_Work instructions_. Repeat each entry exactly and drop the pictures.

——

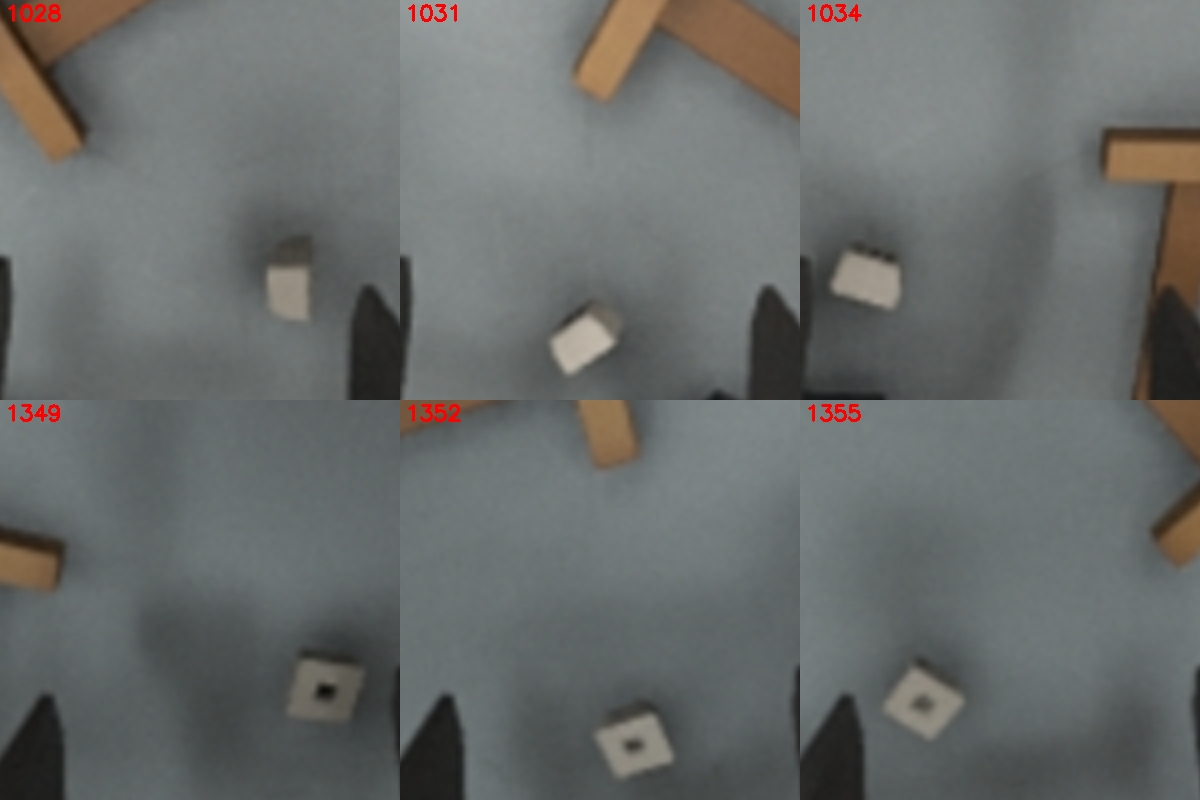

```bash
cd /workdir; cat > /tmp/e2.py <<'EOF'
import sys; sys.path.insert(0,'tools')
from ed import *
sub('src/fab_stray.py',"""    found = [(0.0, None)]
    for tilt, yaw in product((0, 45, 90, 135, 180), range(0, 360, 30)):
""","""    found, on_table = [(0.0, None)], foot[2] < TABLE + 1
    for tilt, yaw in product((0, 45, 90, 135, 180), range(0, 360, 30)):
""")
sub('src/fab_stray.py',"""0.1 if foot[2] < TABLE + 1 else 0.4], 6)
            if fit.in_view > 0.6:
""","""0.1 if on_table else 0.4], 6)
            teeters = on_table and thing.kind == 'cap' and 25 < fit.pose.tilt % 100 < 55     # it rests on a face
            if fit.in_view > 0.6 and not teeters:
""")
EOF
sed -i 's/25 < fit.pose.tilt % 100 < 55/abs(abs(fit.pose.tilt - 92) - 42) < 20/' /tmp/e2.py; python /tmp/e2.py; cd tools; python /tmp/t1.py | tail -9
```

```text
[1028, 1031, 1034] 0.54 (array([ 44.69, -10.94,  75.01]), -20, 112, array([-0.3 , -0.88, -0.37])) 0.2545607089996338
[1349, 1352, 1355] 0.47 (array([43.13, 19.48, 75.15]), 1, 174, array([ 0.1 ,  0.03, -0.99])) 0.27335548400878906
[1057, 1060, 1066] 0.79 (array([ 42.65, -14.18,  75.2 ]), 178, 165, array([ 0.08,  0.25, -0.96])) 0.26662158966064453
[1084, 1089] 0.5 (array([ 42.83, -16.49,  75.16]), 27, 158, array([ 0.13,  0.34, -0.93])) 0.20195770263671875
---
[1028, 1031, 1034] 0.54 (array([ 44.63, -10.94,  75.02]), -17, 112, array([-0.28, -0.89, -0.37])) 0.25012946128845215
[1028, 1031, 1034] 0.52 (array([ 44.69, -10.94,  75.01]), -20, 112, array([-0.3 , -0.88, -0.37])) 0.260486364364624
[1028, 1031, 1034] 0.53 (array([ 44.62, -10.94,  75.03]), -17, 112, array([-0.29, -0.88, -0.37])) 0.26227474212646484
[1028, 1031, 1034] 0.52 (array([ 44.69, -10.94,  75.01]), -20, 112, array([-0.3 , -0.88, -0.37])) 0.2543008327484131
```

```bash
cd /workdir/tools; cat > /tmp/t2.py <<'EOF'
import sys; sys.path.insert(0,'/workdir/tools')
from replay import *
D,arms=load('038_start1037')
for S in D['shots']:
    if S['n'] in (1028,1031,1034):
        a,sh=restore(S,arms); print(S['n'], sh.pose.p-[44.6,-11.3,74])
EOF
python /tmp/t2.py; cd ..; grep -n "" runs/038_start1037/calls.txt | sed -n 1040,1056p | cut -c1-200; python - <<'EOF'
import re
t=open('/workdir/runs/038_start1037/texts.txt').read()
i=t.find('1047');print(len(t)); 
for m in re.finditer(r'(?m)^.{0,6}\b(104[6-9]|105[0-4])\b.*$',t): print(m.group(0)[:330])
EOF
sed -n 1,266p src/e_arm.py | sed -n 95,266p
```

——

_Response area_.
```bash
cd /workdir; cat > /tmp/e2.py <<'EOF'
import sys; sys.path.insert(0,'tools')
from ed import *
sub('src/fab_stray.py',"""    found = [(0.0, None)]
    for tilt, yaw in product((0, 45, 90, 135, 180), range(0, 360, 30)):
""","""    found, on_table = [(0.0, None)], foot[2] < TABLE + 1
    for tilt, yaw in product((0, 45, 90, 135, 180), range(0, 360, 30)):
""")
sub('src/fab_stray.py',"""0.1 if foot[2] < TABLE + 1 else 0.4], 6)
            if fit.in_view > 0.6:
""","""0.1 if on_table else 0.4], 6)
            teeters = on_table and thing.kind == 'cap' and 25 < fit.pose.tilt % 100 < 55     # it rests on a face
            if fit.in_view > 0.6 and not teeters:
""")
EOF
sed -i 's/25 < fit.pose.tilt % 100 < 55/abs(abs(fit.pose.tilt - 92) - 42) < 20/' /tmp/e2.py; python /tmp/e2.py; cd tools; python /tmp/t1.py | tail -9
```

```text
[1028, 1031, 1034] 0.54 (array([ 44.69, -10.94,  75.01]), -20, 112, array([-0.3 , -0.88, -0.37])) 0.2545607089996338
[1349, 1352, 1355] 0.47 (array([43.13, 19.48, 75.15]), 1, 174, array([ 0.1 ,  0.03, -0.99])) 0.27335548400878906
[1057, 1060, 1066] 0.79 (array([ 42.65, -14.18,  75.2 ]), 178, 165, array([ 0.08,  0.25, -0.96])) 0.26662158966064453
[1084, 1089] 0.5 (array([ 42.83, -16.49,  75.16]), 27, 158, array([ 0.13,  0.34, -0.93])) 0.20195770263671875
---
[1028, 1031, 1034] 0.54 (array([ 44.63, -10.94,  75.02]), -17, 112, array([-0.28, -0.89, -0.37])) 0.25012946128845215
[1028, 1031, 1034] 0.52 (array([ 44.69, -10.94,  75.01]), -20, 112, array([-0.3 , -0.88, -0.37])) 0.260486364364624
[1028, 1031, 1034] 0.53 (array([ 44.62, -10.94,  75.03]), -17, 112, array([-0.29, -0.88, -0.37])) 0.26227474212646484
[1028, 1031, 1034] 0.52 (array([ 44.69, -10.94,  75.01]), -20, 112, array([-0.3 , -0.88, -0.37])) 0.2543008327484131
```

```bash
cd /workdir/tools; cat > /tmp/t2.py <<'EOF'
import sys; sys.path.insert(0,'/workdir/tools')
from replay import *
D,arms=load('038_start1037')
for S in D['shots']:
    if S['n'] in (1028,1031,1034):
        a,sh=restore(S,arms); print(S['n'], sh.pose.p-[44.6,-11.3,74])
EOF
python /tmp/t2.py; cd ..; grep -n "" runs/038_start1037/calls.txt | sed -n 1040,1056p | cut -c1-200; python - <<'EOF'
import re
t=open('/workdir/runs/038_start1037/texts.txt').read()
i=t.find('1047');print(len(t)); 
for m in re.finditer(r'(?m)^.{0,6}\b(104[6-9]|105[0-4])\b.*$',t): print(m.group(0)[:330])
EOF
sed -n 1,266p src/e_arm.py | sed -n 95,266p
```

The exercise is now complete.